Die Belastung wird mit der aktuellen Tarifeinigung noch größer. Diese wurde vor dem Hintergrund einer jahrelang guten Wirtschaftslage mit Rekord-Beschäftigung erzielt. Die öffentlichen Kassen hatten Milliardenzuflüsse, gespeist von den Steuereinnahmen von Arbeitnehmern und Firmen. Es geht in Ordnung, dass die Angestellten im öffentlichen Dienst jetzt davon profitieren. Dieser warme Finanzregen wird jedoch in Zukunft weniger üppig ausfallen. Wichtigster Grund: Die exportlastige Wirtschaft in Deutschland muss mit einer Konjunkturdelle rechnen. Der für VW, Daimler & Co. so wichtige Markt in China wächst weniger rasant, zudem sorgen die Handelskrieg-Drohungen von US-Präsident Donald Trump für Unruhe.

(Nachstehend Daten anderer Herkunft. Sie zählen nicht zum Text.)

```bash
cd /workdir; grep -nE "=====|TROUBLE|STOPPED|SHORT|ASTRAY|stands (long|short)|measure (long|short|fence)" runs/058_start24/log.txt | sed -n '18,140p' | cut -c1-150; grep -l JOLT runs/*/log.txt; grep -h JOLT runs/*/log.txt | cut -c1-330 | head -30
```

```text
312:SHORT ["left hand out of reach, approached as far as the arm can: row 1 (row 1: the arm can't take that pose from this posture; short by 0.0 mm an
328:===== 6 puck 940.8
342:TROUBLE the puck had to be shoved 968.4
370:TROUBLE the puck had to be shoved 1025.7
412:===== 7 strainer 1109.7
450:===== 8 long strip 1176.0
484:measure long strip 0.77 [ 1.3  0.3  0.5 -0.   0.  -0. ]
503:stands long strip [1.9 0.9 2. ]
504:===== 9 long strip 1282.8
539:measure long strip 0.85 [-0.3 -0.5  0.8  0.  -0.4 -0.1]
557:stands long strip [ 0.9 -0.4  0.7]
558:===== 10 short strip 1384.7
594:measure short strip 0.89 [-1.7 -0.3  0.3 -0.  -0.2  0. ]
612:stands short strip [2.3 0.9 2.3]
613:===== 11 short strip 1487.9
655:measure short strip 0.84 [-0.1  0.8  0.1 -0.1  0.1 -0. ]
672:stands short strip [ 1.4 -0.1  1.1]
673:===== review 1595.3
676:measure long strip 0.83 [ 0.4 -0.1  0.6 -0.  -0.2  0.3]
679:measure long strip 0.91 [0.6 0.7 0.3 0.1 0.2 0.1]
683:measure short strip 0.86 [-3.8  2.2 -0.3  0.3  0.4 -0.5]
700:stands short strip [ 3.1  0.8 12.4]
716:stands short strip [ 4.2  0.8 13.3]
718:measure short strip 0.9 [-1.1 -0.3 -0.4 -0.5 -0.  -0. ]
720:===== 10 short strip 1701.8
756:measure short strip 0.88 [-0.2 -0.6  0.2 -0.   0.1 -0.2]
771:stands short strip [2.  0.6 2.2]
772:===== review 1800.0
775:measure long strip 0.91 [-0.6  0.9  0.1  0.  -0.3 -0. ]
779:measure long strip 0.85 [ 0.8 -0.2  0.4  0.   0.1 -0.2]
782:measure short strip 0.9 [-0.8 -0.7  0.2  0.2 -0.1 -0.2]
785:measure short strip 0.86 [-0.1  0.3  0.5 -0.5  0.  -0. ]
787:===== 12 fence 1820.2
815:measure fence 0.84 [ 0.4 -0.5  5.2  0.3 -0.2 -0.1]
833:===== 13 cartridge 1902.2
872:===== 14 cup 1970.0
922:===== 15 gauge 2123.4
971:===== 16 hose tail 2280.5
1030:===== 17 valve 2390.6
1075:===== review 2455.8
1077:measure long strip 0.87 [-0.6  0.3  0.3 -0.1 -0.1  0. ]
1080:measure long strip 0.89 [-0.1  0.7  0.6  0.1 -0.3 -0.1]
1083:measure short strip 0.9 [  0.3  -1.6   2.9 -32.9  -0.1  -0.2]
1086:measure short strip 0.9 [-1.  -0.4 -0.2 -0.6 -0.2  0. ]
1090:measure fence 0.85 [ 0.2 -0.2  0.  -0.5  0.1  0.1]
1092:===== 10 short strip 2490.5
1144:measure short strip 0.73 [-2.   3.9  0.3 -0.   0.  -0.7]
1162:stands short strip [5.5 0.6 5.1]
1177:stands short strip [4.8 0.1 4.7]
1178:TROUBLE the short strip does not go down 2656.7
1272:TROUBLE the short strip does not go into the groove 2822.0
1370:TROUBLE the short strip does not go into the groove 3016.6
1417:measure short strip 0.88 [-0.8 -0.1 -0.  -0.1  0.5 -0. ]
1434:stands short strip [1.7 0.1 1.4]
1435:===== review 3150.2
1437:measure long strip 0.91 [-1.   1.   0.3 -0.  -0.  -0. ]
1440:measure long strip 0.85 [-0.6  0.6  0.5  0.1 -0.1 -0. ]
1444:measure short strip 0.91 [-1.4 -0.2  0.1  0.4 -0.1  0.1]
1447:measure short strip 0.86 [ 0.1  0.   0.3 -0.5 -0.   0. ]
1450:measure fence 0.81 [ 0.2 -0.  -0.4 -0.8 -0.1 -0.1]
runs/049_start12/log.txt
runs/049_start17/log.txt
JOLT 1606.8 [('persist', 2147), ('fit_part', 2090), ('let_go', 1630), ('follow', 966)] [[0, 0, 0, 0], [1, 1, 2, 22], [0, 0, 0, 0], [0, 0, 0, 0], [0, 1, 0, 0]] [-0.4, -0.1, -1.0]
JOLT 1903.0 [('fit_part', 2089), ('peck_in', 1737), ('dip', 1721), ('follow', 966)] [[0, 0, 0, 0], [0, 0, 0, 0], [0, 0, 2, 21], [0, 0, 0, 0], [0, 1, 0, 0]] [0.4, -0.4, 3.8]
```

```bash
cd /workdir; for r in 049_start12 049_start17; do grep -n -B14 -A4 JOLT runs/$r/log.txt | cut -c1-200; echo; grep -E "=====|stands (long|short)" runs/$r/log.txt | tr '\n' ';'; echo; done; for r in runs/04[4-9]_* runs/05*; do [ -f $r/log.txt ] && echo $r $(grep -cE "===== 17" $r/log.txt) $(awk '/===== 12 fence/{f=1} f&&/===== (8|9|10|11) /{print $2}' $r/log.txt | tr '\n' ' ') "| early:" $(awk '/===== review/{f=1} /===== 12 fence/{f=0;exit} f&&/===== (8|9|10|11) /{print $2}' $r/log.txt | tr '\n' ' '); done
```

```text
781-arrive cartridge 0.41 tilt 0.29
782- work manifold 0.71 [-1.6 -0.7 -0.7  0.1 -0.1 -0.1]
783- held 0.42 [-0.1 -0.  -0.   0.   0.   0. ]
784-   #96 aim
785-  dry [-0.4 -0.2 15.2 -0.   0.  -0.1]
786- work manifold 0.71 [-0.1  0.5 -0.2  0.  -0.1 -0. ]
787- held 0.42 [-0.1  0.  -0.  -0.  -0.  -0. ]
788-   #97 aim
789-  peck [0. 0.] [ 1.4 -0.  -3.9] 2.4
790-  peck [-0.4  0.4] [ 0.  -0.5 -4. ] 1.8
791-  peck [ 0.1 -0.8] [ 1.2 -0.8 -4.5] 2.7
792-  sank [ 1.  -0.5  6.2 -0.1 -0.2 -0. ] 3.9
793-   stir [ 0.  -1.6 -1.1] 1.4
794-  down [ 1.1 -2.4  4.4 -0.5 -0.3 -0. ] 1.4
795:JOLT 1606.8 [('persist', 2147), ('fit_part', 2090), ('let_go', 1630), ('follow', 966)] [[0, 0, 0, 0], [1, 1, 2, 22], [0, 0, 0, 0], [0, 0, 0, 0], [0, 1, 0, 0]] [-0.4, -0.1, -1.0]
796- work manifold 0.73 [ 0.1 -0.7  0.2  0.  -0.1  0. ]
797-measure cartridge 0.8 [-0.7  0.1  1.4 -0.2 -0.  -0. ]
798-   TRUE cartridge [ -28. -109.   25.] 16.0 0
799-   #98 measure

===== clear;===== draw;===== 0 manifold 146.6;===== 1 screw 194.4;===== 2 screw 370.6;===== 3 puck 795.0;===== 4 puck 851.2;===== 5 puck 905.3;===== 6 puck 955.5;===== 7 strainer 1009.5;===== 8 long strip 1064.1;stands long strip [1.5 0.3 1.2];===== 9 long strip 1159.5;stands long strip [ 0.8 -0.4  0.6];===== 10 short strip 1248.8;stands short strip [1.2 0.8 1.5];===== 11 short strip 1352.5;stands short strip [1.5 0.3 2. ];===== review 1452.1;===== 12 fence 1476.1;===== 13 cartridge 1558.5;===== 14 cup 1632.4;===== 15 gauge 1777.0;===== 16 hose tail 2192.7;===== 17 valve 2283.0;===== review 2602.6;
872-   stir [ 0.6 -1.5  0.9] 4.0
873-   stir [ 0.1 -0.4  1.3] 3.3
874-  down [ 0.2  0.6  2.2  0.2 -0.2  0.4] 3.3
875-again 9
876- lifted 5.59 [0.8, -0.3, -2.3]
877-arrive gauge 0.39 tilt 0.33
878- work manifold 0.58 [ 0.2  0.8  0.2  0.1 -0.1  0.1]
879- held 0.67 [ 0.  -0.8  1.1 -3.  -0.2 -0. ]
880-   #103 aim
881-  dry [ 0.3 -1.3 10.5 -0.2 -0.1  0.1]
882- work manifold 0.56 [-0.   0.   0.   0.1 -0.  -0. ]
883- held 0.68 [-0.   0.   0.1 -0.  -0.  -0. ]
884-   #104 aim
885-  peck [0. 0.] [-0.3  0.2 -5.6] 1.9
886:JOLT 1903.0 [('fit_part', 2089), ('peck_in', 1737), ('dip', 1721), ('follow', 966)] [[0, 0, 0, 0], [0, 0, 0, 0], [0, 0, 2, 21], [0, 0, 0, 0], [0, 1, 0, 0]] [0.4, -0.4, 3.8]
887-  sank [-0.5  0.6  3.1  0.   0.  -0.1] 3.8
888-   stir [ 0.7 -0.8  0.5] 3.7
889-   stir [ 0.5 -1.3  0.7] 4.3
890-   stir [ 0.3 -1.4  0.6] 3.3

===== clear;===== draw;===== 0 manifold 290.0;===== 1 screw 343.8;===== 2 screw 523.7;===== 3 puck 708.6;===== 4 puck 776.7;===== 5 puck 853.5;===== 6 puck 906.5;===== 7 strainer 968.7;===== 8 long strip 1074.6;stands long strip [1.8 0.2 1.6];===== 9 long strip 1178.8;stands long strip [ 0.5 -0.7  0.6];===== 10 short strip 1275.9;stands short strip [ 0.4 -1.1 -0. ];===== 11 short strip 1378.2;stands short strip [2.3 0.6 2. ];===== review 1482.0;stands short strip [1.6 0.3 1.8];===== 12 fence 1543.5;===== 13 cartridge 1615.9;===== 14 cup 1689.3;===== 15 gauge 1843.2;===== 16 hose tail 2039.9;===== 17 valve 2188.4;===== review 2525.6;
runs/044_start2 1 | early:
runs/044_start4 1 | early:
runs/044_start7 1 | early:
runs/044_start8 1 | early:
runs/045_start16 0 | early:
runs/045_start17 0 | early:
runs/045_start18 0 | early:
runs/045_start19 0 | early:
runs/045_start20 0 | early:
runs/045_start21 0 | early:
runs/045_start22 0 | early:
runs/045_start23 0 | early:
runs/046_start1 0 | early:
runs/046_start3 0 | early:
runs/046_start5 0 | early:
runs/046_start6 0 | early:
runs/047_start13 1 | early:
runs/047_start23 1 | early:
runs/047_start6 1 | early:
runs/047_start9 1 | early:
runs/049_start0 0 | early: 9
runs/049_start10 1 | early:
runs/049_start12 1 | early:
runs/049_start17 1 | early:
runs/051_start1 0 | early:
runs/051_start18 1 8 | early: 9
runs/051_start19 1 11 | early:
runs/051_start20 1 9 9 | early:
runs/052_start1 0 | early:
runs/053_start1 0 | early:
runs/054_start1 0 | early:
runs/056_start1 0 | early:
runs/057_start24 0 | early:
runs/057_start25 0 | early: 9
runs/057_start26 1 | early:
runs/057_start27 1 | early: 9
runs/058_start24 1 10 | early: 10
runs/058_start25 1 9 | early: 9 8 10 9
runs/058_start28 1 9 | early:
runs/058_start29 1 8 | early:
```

Finanzminister Olaf Scholz hat daher Recht mit seiner Warnung, dass die fetten Jahre in Deutschland vorbei seien. Sprich: dass der Verteilungsspielraum der öffentlichen Hand schrumpft. Das Problem ist nur, dass der SPD-Politiker den Satz vor allem als Kampf-Vokabel gegen die Union anwendet. Deren Forderung, den Solidaritätszuschlag für alle abzuschaffen, will er einen Riegel vorschieben. Für die Grundrente ohne Bedürftigkeitsprüfung, die Arbeitsminister Hubertus Heil verlangt, soll hingegen Geld da sein. Dabei sind die hierfür veranschlagten fünf Milliarden Euro pro Jahr keine Kleinigkeit.
All dies zeigt, dass die Debatte in Deutschland aus der Balance geraten ist. Es gibt zu viele Umverteilungsvorschläge, die den Staat als den großen Regulator für mehr Gerechtigkeit sehen. Die CDU/CSU öffnete das soziale Füllhorn mit der Mütterrente, die SPD möchte Sanktionen bei Verstoß gegen Hartz-IV-Regeln abschaffen und stattdessen ein „Bürgergeld" einführen, die Große Koalition installierte ein Bau-Kindergeld für Familien. Eine Kosten-Kaskade ohnegleichen.
Das Dilemma in Deutschland ist, dass derzeit zu wenig über Wettbewerb und Leistung geredet wird. Nur wenn das Geld von den Unternehmen auf dem Weltmarkt erwirtschaftet wird, kann der Staat großzügig sein. Künftige Tarif-Abschlüsse werden daher weniger opulent ausfallen.